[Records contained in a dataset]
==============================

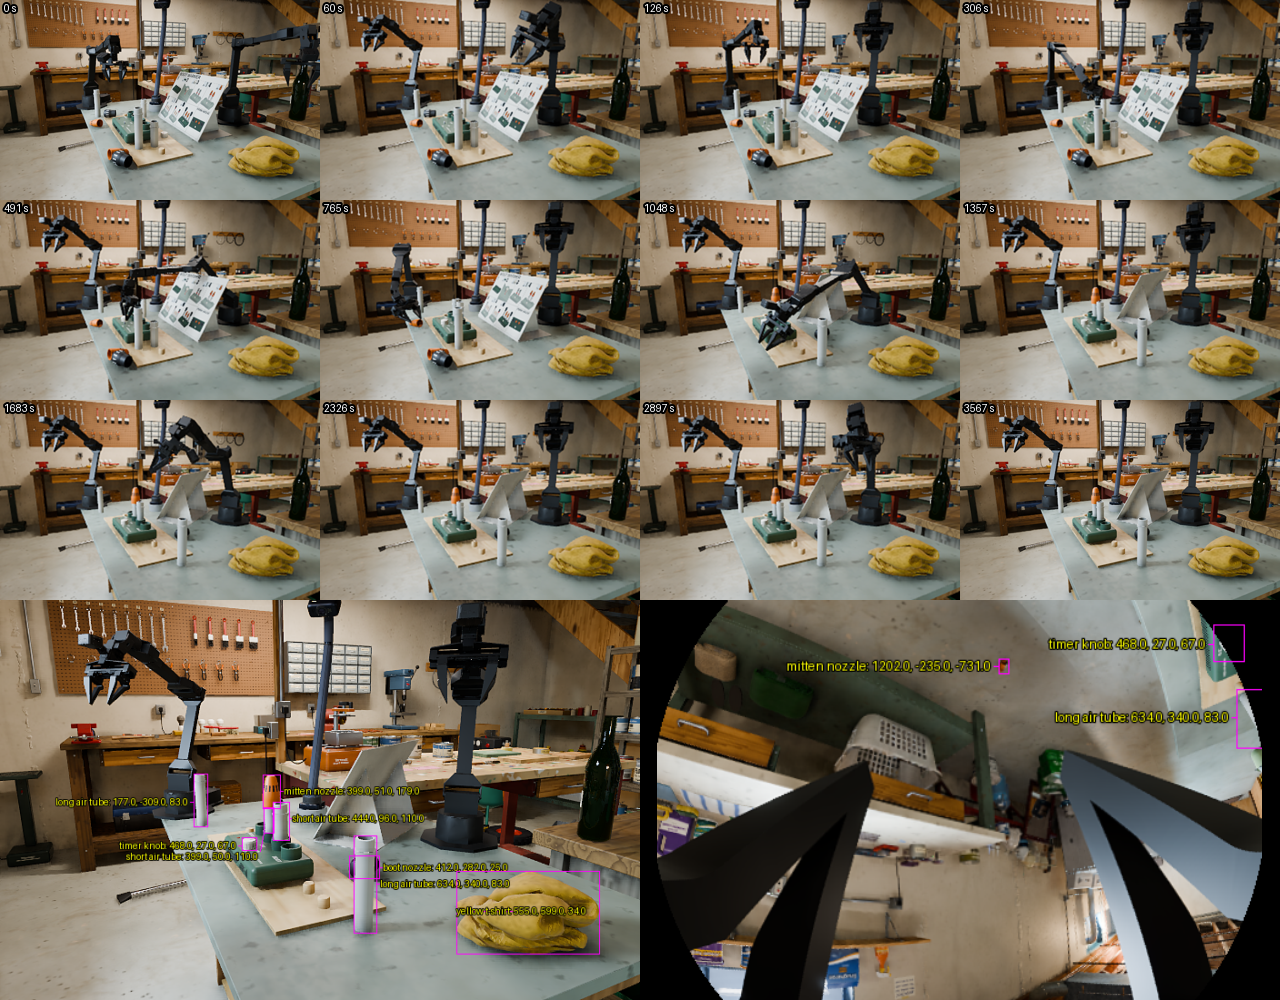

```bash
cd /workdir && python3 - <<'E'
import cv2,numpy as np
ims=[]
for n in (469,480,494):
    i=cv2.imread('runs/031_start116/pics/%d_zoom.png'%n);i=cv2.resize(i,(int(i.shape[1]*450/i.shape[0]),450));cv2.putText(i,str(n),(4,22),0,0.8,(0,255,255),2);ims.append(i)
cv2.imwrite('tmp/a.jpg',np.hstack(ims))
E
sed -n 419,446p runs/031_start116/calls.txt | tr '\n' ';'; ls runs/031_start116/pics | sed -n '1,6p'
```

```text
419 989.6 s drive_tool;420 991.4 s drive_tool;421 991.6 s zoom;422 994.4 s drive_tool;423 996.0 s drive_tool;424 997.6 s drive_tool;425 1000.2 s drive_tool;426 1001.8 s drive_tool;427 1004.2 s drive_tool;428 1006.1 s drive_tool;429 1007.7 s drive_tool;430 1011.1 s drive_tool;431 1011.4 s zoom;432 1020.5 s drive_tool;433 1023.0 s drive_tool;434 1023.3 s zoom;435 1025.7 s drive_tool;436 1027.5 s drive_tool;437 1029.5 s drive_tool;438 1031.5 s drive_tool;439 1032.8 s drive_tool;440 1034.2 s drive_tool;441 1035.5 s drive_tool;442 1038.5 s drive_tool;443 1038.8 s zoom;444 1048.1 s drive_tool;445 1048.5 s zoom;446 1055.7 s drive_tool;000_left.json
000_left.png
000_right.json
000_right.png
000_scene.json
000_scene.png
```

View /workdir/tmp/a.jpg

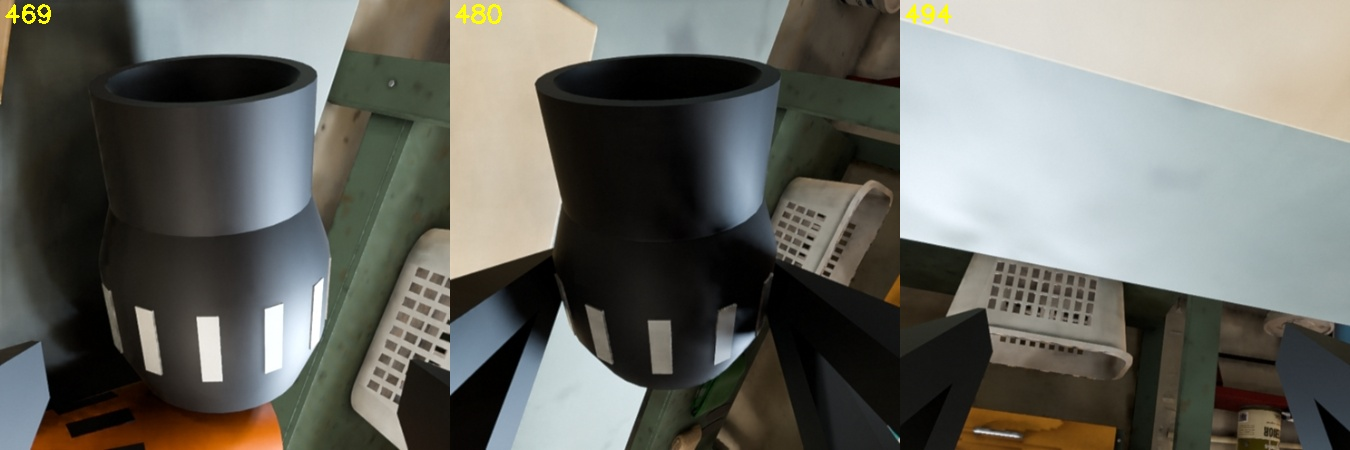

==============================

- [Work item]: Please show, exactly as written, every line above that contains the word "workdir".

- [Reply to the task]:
cd /workdir && python3 - <<'E'
View /workdir/tmp/a.jpg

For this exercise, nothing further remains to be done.